Katja Hall, the chief policy director at the CBI, said such a move could even lead to the exodus of the brightest and best individuals.

“We don’t believe that introducing a 50p income tax rate is the right way to raise the money because this puts talented people off coming to the UK to invest and create jobs,” she said.

“There is some concern that a higher top rate of tax could lead talented people to leave Britain. These people operate globally and can base themselves anywhere, so a 50p rate would not help their decision to be in the UK.”

Sir Stuart Rose, chairman of Ocado and former boss of Marks & Spencer, said the decision would “put at risk all the good work that has been done to put the economy back on track”.

Sir Ian Cheshire, the chief executive of Kingfisher, the home improvement giant which owns brands including B&Q and Screwfix, added: “Raising the rate is bad economics and sends an anti-business message that may undermine investment plans and the recovery.”

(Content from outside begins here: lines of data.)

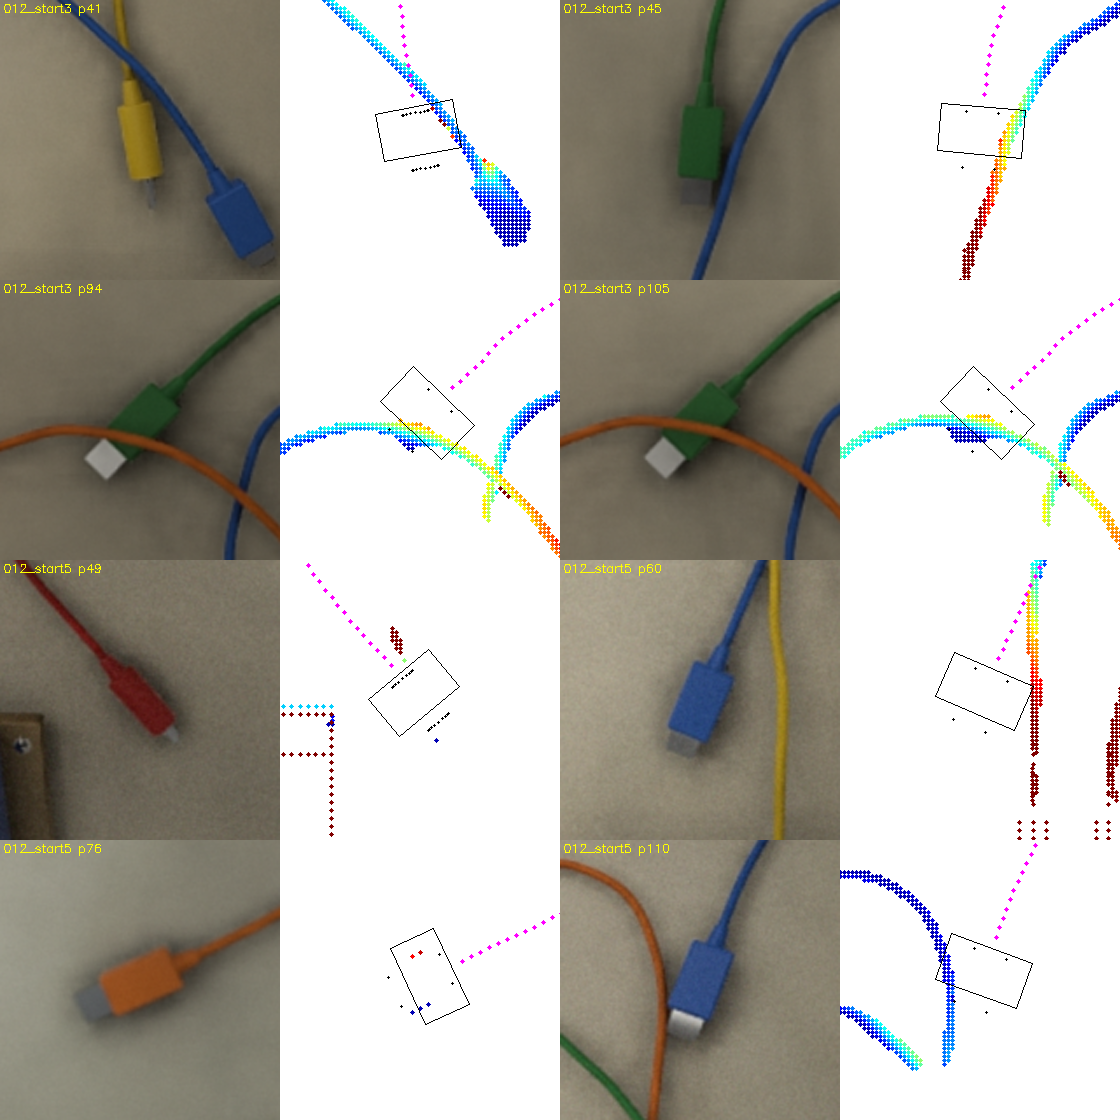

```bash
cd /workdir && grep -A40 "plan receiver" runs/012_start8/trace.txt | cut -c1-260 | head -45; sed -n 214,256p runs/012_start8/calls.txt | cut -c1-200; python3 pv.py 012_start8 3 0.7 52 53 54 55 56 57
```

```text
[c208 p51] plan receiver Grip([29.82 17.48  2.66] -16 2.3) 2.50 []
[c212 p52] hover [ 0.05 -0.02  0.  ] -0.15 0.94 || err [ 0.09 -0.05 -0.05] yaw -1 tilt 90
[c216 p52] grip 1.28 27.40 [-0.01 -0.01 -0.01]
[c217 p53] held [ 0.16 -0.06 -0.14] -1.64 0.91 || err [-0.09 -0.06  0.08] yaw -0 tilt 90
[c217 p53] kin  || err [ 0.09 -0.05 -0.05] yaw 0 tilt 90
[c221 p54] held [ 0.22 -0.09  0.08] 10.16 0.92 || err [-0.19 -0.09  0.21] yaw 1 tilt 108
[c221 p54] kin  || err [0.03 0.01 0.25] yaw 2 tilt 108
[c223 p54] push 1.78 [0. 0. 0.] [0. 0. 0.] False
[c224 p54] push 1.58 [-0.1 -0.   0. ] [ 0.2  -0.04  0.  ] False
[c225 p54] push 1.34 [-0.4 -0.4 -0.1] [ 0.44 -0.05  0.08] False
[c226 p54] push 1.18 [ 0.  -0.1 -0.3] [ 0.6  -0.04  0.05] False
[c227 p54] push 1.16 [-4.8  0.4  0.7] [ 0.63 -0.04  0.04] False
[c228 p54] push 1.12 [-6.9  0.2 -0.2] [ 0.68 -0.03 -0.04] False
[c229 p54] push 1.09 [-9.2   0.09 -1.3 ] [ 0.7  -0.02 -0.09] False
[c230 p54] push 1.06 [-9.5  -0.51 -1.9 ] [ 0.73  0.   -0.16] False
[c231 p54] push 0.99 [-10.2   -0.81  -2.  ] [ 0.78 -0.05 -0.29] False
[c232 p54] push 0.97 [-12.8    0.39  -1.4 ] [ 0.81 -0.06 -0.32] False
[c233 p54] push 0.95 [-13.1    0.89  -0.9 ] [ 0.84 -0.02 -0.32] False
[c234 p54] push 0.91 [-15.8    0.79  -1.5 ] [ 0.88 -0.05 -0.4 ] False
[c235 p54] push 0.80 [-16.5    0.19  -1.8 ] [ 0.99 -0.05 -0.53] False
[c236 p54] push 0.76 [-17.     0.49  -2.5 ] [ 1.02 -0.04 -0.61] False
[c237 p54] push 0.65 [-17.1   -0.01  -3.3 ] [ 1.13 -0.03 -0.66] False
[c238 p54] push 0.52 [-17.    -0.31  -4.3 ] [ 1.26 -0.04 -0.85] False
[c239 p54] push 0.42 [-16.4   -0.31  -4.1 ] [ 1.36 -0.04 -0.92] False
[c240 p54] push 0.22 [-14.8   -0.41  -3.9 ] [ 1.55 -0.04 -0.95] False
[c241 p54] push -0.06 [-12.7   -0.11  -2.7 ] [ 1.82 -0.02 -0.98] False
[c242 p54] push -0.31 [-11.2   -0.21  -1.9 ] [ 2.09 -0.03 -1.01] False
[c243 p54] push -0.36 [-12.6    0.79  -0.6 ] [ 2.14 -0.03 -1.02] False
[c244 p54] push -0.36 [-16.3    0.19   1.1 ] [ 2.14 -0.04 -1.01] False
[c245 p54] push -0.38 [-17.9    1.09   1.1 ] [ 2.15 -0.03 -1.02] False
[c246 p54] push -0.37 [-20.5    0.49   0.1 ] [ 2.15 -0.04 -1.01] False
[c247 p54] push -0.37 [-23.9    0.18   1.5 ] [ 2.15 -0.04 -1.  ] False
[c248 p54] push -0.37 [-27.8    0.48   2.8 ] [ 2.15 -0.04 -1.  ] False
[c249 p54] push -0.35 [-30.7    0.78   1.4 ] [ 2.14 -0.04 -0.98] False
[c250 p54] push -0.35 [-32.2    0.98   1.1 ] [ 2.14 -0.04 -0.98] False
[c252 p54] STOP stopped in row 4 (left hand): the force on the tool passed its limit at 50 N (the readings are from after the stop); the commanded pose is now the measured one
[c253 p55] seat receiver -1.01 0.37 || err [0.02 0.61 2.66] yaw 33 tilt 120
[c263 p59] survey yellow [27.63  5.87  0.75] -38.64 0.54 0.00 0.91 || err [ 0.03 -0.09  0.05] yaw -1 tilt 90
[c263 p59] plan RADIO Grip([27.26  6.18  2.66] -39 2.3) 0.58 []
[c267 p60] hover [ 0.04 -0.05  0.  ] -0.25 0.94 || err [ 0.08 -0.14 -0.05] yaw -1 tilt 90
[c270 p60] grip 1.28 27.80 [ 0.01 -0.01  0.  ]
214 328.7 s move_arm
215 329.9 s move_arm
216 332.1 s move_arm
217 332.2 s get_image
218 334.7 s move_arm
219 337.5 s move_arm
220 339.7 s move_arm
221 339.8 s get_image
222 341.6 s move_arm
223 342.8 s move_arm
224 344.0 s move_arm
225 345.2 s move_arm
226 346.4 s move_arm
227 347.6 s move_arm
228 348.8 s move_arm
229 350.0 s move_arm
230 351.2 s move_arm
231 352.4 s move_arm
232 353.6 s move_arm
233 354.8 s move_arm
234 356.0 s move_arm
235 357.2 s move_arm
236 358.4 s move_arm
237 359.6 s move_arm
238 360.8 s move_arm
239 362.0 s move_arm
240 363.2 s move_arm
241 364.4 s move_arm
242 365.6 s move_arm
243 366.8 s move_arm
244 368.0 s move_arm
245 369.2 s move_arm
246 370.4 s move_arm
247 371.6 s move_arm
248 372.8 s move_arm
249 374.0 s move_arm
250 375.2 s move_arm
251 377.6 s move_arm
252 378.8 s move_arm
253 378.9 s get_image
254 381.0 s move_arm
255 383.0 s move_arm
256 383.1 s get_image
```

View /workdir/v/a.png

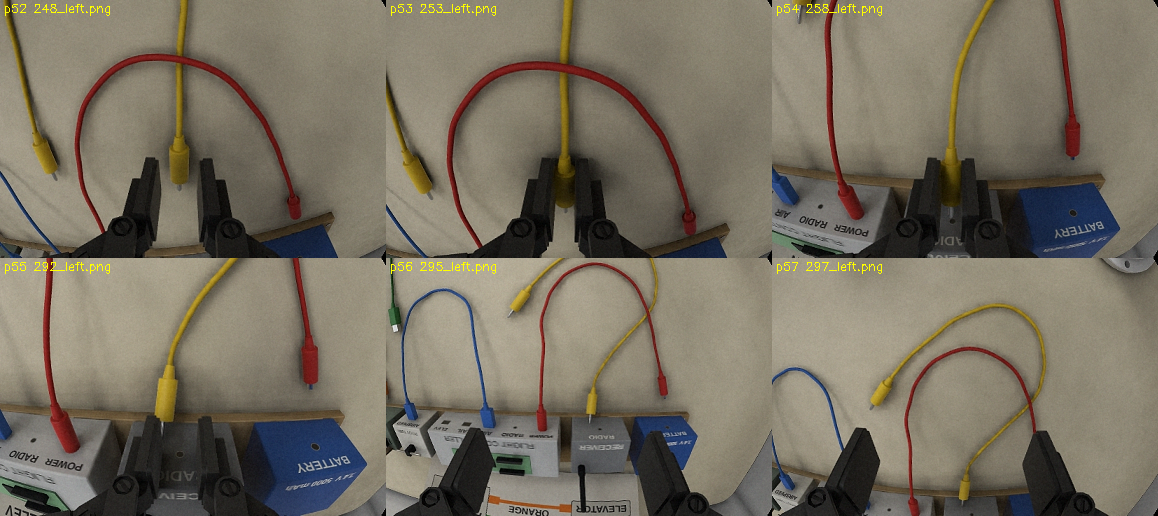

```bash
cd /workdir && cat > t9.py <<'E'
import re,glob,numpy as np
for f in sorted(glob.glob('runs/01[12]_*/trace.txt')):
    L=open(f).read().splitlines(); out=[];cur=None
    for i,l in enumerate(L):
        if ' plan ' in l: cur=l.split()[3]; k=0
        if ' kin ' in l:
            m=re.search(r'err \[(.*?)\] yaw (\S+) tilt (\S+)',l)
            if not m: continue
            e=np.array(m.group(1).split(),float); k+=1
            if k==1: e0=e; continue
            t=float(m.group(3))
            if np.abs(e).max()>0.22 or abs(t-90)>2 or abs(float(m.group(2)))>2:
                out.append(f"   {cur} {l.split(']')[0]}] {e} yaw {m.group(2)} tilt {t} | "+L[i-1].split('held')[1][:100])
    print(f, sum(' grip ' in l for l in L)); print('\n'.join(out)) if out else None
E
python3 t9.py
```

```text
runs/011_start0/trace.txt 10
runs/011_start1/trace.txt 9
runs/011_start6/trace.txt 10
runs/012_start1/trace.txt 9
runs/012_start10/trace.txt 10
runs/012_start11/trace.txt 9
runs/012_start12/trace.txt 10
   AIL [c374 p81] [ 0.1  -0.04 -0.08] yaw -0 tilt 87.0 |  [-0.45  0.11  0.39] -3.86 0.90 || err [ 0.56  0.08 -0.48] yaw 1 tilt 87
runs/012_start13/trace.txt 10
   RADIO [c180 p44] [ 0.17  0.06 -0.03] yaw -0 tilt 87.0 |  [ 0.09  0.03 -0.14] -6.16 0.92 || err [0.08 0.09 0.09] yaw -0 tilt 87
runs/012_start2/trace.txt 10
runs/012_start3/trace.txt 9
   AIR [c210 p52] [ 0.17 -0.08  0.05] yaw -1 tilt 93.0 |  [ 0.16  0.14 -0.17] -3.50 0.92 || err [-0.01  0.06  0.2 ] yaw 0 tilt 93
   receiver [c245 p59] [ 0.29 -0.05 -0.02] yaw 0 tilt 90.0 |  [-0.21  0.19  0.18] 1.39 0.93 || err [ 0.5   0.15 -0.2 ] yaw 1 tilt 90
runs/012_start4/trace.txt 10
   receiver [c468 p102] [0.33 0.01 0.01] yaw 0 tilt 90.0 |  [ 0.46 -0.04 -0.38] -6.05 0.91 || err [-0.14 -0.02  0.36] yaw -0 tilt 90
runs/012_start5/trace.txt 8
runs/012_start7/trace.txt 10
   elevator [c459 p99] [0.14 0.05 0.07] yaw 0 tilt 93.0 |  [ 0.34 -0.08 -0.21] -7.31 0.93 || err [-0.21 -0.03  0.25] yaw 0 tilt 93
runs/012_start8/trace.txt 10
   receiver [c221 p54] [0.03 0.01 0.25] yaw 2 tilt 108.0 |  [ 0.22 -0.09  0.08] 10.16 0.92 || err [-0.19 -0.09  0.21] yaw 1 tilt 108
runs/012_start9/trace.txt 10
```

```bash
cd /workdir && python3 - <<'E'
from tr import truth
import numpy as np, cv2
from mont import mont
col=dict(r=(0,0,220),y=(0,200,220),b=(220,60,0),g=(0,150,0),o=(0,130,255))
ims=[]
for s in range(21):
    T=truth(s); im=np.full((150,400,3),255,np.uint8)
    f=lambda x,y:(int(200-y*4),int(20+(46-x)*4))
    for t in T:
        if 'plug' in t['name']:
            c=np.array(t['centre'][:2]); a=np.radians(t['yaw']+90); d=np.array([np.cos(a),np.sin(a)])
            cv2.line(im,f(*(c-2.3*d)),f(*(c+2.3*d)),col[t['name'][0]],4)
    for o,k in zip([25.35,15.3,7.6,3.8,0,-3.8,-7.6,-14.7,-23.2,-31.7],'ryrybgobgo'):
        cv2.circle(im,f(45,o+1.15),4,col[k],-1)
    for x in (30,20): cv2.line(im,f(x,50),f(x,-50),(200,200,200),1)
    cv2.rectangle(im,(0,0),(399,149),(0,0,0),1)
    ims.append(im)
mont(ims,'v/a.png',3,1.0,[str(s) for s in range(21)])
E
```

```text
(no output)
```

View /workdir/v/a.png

Mr Brown introduced the 50p top rate of income tax, which came into force in April 2010. In 2012, Treasury analysis found that it raised just £1 billion a year — a third of the amount expected.

The level of tax avoidance as high-earners dodged the increased rate was so great that HM Revenue & Customs predicted that reducing the levy by 5p would only cost the Exchequer about £100 million.

In April last year, the Coalition cut the top rate of tax to 45p, with George Osborne, the Chancellor, arguing that the 50p band had damaged the economy and raised “next to nothing”.

On Saturday, Mr Balls seized on new government figures which he claimed called the Treasury’s earlier analysis into question.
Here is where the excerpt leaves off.